Transfer of electrons to oxygen is highly exergonic
What is a prosthetic group?
non-protein component of a protein that is permanetly attached
What happens at complex 1?
- NADH binds to Flavin Mononucleotide and donates 2x electrons forming FMNH2
- FMN is a prosthetic group for complex 1
- FMN passes electrons to iron sulfur clusters within complex 1
- 2x electrons are passes to coenzyme Q to form QH2
4 H+ are pumped across the inner membrane and NAD+ is regenerated
What are iron sulphur clusters?
prosthetic groups in iron-sulfur proteins
play important role in redox reactions
they accept electrons without accepting or releasing protons
What happens at complex 2?
- succinate dehydrogenase catalyses step 6 of TCA cycle
- FADH2 remains coupled to succinate dehydrogenase and transfers electrons to Fe-S clusters
- Electrons are ultimately passed to Q along with 2 H+ to form QH2
insufficient energy is released to achieve proton pumping across the membrane
What are cytochromes?
electron transferring proteins containing heme prosthetic groups
What happens at complex 3?
- QH2 passes its 2x electrons into complex 3
- cytochrome C can only carry 1 electron
- The Q cycle enables effective transfer of electrons at complex 3
- When QH2 transfers its electrons, its H+ also gets released into the intermediate space
per Q cycle 4 H+ are released to the intermembrane space
What happens at complex 4?
2 water molecules form
4 H+ are pumped across membrane
What is the electrochemical proton gradient?

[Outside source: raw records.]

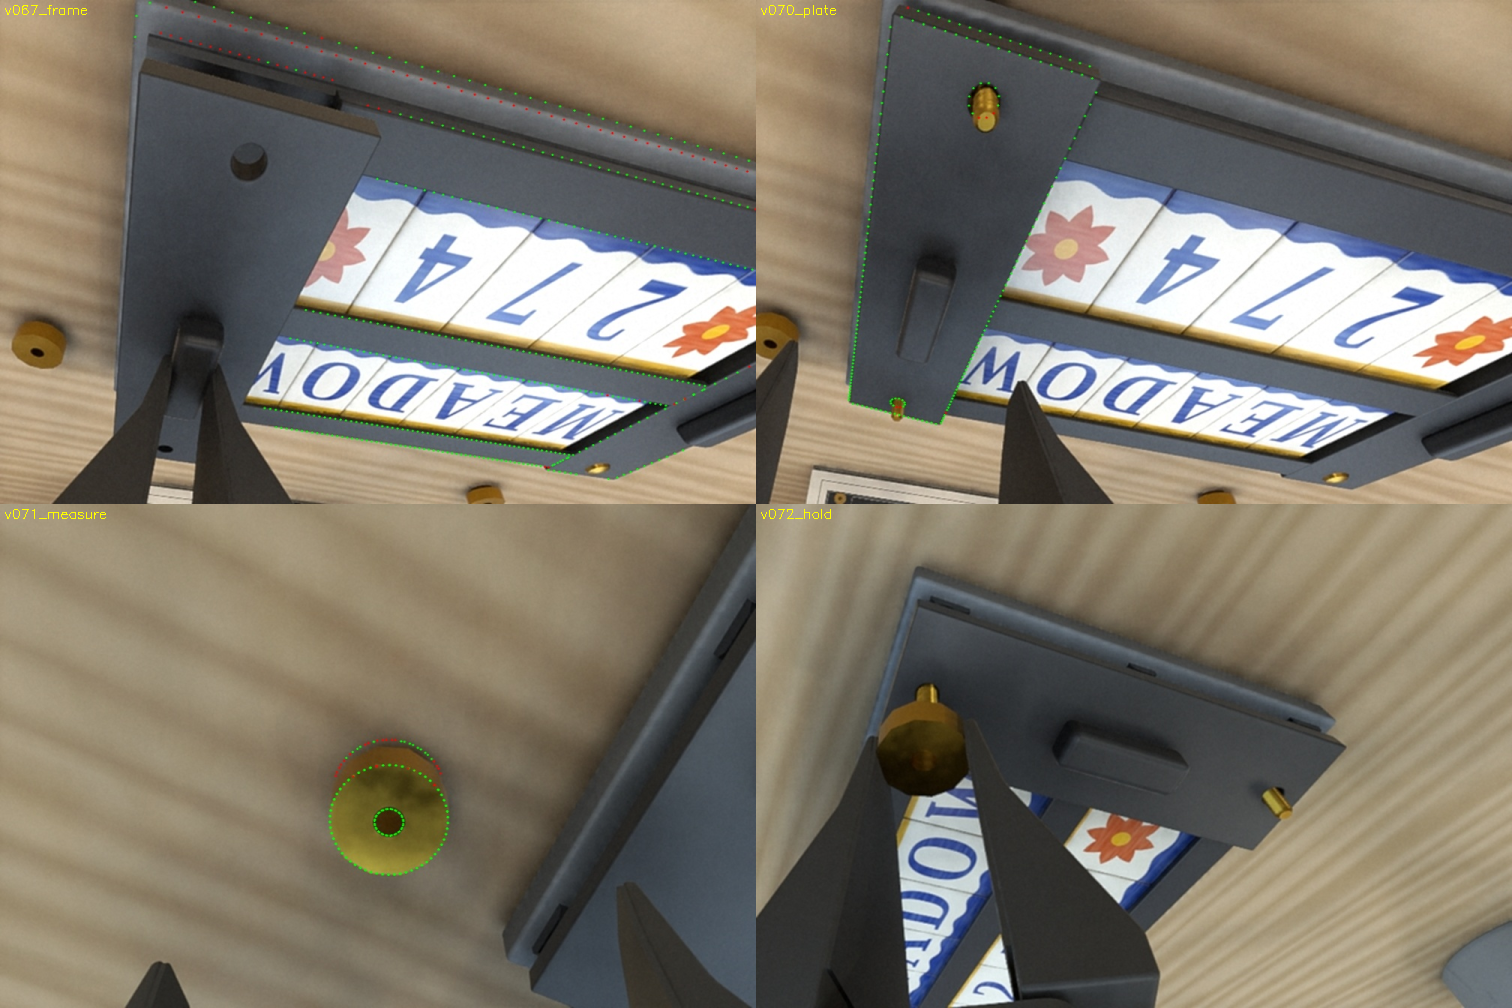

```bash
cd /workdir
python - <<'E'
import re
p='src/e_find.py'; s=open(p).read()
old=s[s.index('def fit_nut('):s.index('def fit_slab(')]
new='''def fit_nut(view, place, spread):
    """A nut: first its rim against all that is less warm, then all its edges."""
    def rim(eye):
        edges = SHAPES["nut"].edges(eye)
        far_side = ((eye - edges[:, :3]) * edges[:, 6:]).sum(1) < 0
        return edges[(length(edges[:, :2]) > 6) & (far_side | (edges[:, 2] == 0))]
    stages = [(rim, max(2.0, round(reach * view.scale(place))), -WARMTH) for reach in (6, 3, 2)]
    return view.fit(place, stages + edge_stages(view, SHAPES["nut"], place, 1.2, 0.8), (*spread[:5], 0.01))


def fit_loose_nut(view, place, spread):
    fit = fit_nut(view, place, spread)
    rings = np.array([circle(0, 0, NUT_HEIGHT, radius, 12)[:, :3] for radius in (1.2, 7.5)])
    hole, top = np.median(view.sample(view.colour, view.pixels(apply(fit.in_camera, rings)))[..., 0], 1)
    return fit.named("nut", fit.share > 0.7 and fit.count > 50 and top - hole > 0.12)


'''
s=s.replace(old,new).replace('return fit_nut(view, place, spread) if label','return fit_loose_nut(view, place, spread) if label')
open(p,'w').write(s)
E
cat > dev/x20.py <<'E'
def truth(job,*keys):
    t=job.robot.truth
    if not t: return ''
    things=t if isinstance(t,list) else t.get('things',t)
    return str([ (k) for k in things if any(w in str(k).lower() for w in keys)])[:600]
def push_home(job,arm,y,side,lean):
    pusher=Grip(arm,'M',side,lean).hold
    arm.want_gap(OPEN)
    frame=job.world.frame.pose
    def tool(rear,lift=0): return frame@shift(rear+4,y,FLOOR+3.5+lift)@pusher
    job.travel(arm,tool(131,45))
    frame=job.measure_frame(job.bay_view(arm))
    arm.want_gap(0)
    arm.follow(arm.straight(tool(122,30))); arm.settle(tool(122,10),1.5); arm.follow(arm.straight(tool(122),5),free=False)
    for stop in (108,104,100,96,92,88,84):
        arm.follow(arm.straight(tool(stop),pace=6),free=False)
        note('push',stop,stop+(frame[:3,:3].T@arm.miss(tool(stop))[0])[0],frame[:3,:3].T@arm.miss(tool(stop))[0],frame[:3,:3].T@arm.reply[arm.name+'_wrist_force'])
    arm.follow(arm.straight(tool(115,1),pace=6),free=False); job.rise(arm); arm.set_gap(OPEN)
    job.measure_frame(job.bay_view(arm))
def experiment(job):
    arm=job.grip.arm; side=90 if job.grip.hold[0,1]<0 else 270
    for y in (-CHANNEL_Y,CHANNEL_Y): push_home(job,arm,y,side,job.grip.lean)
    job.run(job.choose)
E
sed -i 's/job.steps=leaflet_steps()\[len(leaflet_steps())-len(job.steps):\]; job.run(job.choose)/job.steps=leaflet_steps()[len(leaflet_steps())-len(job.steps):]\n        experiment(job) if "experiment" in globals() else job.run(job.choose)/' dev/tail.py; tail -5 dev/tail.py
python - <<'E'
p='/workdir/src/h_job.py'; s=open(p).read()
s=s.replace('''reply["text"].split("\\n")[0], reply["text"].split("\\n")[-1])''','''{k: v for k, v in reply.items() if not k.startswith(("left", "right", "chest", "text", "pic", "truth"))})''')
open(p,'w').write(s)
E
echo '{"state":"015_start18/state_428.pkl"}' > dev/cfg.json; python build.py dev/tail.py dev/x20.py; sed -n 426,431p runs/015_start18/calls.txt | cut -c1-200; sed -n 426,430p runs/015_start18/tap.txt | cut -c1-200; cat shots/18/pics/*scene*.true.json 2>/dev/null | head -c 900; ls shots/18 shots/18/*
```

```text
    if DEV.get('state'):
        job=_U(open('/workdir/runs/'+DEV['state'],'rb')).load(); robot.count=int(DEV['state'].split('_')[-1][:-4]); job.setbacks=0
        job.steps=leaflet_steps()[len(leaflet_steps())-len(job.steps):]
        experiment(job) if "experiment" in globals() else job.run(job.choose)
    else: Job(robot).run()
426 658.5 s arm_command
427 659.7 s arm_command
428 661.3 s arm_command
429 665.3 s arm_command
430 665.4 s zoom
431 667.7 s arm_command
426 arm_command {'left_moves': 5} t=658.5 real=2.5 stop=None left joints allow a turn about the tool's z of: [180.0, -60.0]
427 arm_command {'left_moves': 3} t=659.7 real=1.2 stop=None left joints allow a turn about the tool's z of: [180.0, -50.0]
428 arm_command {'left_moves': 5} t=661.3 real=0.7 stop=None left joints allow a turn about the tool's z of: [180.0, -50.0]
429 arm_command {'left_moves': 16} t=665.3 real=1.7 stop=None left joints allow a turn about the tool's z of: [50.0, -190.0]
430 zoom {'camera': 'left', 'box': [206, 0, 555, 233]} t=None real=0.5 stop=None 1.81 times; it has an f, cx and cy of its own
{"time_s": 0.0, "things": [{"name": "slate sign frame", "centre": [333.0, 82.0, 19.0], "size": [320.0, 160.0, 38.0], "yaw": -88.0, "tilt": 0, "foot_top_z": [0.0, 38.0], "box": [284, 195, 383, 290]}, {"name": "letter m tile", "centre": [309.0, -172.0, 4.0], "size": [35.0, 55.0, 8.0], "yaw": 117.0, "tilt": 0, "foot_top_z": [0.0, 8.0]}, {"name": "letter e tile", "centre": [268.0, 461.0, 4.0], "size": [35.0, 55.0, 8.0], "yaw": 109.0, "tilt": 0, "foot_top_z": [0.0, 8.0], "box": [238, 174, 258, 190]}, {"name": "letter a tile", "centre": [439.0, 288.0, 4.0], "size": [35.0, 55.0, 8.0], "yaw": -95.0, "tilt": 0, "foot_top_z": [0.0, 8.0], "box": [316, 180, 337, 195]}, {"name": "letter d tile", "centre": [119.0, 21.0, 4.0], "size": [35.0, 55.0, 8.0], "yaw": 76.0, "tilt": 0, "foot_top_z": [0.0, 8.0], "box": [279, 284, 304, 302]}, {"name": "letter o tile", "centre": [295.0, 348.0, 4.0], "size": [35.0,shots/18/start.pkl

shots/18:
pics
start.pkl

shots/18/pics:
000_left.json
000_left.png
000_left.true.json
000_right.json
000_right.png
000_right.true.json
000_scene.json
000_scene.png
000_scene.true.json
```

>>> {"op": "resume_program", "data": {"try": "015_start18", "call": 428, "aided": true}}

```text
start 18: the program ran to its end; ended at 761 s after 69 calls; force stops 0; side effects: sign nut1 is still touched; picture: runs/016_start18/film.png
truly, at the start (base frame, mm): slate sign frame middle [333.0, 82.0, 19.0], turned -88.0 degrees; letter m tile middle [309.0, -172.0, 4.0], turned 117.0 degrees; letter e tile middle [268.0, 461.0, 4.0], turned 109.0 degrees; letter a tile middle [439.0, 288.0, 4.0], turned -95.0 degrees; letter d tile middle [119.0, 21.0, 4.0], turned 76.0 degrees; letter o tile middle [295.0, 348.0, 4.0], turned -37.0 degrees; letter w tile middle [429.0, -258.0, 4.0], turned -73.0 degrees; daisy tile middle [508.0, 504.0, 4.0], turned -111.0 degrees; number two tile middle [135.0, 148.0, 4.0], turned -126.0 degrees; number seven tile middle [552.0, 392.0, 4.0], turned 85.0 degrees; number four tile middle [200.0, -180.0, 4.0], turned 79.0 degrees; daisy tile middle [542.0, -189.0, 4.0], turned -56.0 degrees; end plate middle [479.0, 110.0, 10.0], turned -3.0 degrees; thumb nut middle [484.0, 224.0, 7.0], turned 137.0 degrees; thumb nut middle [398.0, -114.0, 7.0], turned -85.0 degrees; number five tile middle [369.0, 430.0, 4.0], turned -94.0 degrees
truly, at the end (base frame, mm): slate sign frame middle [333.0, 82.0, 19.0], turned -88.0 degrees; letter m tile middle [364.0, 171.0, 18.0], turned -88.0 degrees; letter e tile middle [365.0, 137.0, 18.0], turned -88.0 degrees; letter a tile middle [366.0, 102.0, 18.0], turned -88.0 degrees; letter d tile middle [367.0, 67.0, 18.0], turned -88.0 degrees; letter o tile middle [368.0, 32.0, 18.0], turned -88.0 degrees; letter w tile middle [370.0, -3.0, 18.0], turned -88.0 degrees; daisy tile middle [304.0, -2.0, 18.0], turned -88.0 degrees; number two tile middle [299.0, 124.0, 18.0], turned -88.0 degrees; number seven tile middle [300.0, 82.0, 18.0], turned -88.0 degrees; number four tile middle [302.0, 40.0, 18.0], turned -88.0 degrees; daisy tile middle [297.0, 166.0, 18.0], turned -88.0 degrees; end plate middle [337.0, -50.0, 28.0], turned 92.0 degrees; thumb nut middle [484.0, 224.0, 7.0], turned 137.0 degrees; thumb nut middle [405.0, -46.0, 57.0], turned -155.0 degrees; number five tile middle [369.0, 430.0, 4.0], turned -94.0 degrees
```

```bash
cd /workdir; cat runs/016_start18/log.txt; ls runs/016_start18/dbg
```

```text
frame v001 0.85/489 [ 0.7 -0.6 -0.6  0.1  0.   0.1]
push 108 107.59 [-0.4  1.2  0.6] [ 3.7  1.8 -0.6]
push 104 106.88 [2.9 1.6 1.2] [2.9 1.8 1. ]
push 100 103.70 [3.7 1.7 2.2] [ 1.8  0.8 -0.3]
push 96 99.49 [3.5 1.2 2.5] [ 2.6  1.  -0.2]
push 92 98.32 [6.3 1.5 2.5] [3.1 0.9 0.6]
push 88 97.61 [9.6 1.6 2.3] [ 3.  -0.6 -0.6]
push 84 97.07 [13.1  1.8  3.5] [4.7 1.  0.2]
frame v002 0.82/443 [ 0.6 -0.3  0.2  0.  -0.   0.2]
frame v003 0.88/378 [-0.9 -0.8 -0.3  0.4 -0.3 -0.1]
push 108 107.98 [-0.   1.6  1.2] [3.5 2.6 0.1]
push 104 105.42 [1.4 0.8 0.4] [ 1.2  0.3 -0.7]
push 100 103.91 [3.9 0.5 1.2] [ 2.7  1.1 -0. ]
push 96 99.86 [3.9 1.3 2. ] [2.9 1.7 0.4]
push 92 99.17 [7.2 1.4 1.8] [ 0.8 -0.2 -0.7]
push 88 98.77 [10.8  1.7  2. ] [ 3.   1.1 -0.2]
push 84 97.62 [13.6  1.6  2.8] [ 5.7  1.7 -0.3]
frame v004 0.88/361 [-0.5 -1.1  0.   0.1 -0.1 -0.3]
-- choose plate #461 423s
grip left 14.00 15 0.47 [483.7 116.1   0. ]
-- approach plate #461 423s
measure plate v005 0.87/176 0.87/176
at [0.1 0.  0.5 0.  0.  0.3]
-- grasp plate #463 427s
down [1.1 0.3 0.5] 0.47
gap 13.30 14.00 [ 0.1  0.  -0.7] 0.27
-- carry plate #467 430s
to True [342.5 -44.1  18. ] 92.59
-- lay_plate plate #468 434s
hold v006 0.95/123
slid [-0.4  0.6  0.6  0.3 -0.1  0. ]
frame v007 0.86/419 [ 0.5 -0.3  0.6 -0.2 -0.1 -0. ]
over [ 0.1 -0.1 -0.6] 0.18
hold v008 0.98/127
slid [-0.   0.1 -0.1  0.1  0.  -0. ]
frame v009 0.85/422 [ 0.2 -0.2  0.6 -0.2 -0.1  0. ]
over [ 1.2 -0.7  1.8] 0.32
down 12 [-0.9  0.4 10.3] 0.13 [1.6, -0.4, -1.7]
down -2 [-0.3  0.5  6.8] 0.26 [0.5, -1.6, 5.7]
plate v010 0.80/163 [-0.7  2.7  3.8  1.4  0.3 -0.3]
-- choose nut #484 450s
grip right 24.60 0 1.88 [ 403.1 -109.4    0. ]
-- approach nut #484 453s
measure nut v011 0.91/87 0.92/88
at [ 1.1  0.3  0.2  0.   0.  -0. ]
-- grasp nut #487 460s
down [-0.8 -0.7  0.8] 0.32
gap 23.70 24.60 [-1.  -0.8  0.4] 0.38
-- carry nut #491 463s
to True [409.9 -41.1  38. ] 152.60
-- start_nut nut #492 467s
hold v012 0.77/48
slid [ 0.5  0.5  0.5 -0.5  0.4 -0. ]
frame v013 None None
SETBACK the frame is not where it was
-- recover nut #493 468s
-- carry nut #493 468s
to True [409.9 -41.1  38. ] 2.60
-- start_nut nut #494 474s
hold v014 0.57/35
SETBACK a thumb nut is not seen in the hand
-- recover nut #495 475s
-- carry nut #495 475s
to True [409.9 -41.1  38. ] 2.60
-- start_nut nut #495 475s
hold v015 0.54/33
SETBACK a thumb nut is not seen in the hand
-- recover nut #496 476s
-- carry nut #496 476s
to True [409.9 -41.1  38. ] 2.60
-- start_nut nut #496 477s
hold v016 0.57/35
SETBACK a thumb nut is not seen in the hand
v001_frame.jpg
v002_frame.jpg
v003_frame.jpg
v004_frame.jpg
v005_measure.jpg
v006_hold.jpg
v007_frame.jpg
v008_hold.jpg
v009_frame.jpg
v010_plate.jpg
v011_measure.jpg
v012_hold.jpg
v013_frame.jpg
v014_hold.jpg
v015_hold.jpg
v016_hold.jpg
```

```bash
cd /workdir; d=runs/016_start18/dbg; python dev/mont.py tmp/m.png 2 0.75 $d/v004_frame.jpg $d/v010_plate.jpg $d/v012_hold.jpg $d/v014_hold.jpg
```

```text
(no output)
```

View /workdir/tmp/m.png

Termed the proton motive force
What is ATP synthase?
- rotation of ATP synthase (F0) does not drive ATP synthesis
- Instead it enables ATP release
L (loose conformation)
binds ADP + Pi
T (tight conformation)
ATP is synthesised here
O (open conformation)
will readily release ATP
Explain why NADH is well suited to transferring electrons?
NADH has a very low redox potential whereas oxygen has a much higher one making NADH more prone to giving up its electrons and oxygen more prone to accepting them
Summarise the function of complexes 1 and 2
to transfer electrons from NADH or FADH2 to coenzyme Q and pumps protons from the matrix to the intermediate space using the nergy released through electron transfer
What is the purpose of the Q cycle?
to solve the problem of passing 2 electrons to cytosome C which can only carry 1
How many molecules of cytochrome C are required to generate water at complex 4 under physiological conditions? why?
4 molecules of cytochrome C are required. when oxygen accepts the first 2 electrons it forms a free radical. 2 more molecules of cytochrome C (2 electrons) are required along with 4 H+ to from 2H20
Describe what is meant by the term proton motive force
the electrochemical gradient that is generated through proton pumping in the respiratory chain, which can then be used to generate ATP
What is the interaction between the proton motive force and ATP generstion by ATP synthase?
the protons in the intermediate space which contribute to the proton motive force, return to the matrix along their concentration gradient through ATP synthase. The protons cause the c-subunits in the F0 portion of the enzyme to rotate, which in turn causes the y-unit to rotate. but the alpha and beta subunits of the F1 portion remain fixed and as such their conformation is altered with each rotation. Beta subunits are the ATP synthesis centre of ATP synthase and their altered conformation drives ATP synthesis and release.